Tuesday, December 07, 2010

No Bank Will Ever Finance This

I ride home over the Hawthorne Bridge, sometimes in a whipping rain, sometimes under a calm moon, and serpents of light swim beneath me on the water: red, amber, green, blue, wriggling at different harmonics, depending on the wind and the uneasiness of the river, but all of them, always, swimming upstream, trying to find their way up the Willamette to Eugene, I suppose, where I was spawned. Light, sky, water.

My mind returns to the river and the sky, working with them again and again, like those little puzzle-toys of wood and wire. What happens if you solve them? Do they come apart? If so, can you put them together again?

A friend asked how I was doing, and I answered: sometimes I feel like I'm carrying a tray of glasses someone filled to the brim with grief, & I have nowhere to put it down.

It's tedious, I know: I remain tethered like one of those cold dogs you see waiting outside a supermarket, shivering and shifting on its paws. Sometimes the temptation to do something is very strong. But I think my job right now is to wait.



A Latina woman raking leaves, her pit bull gamboling beside her at the chain link fence: a quick bright animal with an enormous broad head. He had a friendly aspect, but I didn't reach out over the fence to pat him. She told us the place had been empty for years, except for raccoons and rats. She didn't know the story. She warmed to us as she talked, and we warmed to her.

The place was full of abandoned stuff. Little House on the Prairie books. Mildew. Cardboard boxes half-packed. We found a trapdoor in a closet, which dropped down into a cellar -- a hole dug in the dirt -- about six feet square and not high enough to stand in: ghostly canning jars on a shelf drifted with dirt and dust. A fresh, gleaming pile of raccoon scat on the floor: apparently on hearing our approach, someone had hurriedly lightened ship and put to sea.
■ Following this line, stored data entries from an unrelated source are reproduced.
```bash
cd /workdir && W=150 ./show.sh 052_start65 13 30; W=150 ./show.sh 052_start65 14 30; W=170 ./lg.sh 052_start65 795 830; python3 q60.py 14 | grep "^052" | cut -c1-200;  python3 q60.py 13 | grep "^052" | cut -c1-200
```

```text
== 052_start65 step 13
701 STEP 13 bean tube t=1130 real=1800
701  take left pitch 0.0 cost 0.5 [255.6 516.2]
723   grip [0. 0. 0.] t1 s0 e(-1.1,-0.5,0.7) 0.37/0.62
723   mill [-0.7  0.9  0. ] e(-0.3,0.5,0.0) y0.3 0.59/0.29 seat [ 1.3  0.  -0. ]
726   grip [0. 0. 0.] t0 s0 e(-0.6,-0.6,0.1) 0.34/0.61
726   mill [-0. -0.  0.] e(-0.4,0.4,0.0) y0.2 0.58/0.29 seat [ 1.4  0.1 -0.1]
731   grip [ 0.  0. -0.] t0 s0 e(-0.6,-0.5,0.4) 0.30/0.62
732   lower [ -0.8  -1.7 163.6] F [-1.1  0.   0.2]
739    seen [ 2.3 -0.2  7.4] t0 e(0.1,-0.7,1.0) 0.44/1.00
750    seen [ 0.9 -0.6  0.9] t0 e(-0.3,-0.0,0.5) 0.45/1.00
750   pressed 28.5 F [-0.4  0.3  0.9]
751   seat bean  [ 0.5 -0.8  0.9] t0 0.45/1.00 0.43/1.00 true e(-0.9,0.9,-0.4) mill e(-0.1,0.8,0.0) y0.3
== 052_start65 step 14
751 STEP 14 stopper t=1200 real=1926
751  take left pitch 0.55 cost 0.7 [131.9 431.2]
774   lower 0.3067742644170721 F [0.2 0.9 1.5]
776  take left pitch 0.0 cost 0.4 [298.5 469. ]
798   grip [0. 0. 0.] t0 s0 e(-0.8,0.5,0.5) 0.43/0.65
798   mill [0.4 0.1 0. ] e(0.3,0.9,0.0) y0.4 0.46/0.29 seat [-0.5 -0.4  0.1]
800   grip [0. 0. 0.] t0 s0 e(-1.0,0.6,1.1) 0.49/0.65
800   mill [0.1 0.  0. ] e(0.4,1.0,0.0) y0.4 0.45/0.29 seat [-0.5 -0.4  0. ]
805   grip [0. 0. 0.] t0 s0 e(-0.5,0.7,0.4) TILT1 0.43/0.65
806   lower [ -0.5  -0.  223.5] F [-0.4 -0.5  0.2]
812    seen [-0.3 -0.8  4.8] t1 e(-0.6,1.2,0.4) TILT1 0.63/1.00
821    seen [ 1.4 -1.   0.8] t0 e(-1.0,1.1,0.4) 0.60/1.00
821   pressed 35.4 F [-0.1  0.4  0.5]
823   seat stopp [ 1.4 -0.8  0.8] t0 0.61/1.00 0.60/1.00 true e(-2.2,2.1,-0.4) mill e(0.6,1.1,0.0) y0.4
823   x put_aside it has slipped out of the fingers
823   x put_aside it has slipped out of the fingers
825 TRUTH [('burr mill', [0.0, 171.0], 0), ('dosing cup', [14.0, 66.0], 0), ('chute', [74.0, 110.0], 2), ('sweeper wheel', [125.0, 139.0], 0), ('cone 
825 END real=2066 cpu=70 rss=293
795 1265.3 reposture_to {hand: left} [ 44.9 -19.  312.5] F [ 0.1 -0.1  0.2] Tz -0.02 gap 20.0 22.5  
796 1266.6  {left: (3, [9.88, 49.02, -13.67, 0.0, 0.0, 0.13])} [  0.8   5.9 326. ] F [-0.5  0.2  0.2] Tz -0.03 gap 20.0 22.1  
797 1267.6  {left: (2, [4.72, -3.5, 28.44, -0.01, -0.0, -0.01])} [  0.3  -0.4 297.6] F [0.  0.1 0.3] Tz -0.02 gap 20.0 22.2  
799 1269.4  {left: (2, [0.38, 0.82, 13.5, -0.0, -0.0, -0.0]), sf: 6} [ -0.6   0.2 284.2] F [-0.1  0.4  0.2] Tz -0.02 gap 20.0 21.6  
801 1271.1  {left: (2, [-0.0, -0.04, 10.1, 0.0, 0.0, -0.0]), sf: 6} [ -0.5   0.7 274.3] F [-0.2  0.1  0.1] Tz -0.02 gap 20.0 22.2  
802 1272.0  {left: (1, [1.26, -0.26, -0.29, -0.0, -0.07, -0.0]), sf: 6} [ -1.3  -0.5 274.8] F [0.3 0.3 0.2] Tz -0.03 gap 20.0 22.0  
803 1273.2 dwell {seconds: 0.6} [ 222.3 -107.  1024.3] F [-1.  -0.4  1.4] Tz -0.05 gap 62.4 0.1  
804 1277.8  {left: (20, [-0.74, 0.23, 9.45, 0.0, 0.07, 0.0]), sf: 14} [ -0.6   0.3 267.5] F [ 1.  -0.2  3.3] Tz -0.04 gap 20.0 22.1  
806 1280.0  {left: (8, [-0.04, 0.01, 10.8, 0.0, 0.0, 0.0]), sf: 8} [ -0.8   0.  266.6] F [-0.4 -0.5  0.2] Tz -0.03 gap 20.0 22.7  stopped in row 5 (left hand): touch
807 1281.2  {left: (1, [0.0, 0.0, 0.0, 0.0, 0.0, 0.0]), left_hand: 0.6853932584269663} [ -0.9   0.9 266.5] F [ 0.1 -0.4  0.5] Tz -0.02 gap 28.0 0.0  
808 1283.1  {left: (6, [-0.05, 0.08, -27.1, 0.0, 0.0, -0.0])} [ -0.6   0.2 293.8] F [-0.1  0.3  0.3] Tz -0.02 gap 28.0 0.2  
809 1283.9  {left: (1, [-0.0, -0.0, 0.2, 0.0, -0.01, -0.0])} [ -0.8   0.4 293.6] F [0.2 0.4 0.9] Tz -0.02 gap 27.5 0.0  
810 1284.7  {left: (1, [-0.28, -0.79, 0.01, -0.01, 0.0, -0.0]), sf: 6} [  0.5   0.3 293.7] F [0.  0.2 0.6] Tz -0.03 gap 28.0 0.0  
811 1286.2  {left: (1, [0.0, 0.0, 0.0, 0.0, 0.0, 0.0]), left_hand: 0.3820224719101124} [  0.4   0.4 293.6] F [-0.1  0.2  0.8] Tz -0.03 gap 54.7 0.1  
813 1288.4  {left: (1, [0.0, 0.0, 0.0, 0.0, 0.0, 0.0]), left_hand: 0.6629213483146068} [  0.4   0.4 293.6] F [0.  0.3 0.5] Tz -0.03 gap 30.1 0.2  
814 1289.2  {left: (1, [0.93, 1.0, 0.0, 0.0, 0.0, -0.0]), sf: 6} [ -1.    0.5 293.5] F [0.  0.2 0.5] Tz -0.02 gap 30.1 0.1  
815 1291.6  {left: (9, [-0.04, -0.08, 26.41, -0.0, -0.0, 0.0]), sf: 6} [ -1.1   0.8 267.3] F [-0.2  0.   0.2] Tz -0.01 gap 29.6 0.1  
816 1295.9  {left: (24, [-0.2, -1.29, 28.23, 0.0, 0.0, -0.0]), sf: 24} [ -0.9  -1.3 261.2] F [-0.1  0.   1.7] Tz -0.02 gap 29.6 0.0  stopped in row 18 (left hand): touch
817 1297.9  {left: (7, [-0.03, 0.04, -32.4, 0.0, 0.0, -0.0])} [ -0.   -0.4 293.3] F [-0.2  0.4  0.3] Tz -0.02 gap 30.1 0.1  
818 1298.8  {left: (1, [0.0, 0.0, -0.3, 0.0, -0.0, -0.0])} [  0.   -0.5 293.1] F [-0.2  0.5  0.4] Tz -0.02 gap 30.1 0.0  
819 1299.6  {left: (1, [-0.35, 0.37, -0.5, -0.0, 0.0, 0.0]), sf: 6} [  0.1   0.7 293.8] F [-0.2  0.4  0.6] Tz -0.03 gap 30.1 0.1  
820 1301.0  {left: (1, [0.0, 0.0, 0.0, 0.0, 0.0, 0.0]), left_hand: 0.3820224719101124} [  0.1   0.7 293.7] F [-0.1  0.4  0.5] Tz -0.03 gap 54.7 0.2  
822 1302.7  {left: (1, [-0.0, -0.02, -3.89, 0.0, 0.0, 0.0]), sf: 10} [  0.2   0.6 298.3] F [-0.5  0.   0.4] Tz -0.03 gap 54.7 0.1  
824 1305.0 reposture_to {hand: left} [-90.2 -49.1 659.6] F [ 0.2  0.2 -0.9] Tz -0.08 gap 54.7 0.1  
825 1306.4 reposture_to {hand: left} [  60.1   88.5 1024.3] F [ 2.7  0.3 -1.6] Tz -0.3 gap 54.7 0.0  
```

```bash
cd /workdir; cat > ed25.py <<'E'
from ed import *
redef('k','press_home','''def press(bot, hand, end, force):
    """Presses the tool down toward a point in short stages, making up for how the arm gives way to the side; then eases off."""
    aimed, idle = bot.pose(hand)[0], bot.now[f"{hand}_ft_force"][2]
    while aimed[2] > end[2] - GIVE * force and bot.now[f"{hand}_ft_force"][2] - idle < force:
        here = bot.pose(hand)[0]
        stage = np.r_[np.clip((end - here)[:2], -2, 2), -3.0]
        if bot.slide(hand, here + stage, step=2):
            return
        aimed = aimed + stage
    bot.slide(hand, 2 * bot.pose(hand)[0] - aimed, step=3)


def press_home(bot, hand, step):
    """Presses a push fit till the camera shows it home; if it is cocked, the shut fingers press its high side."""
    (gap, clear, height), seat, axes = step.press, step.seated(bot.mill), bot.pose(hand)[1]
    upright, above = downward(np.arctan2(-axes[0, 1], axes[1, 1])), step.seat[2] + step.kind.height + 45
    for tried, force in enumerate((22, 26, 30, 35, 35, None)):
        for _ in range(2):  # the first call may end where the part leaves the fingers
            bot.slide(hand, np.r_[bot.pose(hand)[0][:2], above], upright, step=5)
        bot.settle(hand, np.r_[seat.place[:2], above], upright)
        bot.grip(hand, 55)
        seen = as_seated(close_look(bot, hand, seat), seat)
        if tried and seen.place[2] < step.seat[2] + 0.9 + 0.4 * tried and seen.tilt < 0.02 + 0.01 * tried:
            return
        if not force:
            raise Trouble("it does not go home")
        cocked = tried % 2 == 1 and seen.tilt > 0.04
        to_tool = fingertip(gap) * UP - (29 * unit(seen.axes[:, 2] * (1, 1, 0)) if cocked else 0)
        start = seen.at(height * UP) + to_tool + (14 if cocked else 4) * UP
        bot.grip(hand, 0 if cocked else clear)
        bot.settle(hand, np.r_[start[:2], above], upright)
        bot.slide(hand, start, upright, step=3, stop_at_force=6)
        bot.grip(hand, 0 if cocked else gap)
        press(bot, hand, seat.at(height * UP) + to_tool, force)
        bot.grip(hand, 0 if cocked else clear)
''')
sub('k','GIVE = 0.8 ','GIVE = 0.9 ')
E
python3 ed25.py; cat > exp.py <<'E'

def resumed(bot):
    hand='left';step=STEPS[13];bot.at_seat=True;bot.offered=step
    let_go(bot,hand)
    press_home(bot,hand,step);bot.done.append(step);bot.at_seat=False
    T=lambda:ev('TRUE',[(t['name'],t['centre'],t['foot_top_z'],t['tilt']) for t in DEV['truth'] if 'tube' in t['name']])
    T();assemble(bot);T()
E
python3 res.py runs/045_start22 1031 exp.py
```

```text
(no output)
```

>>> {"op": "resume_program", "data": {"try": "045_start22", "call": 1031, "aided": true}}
Could people live in it, or even camp in it while they built the real house out back? We weren't sure. It was on what they call a flag lot, almost double-sized -- in the center of the block, in back of everyone else's back yard. There were some dead and dying trees that would have to be taken down, but others that were vigorous. Holes in a bank of earth out back that I took to be rat dwellings. The realtor, who treated us warily -- probably taking our interest in the place as evidence of mental instability -- viewed it with undiguised horror. “One thing I can tell you,” he said, with admirable frankness, “no bank will ever finance this.”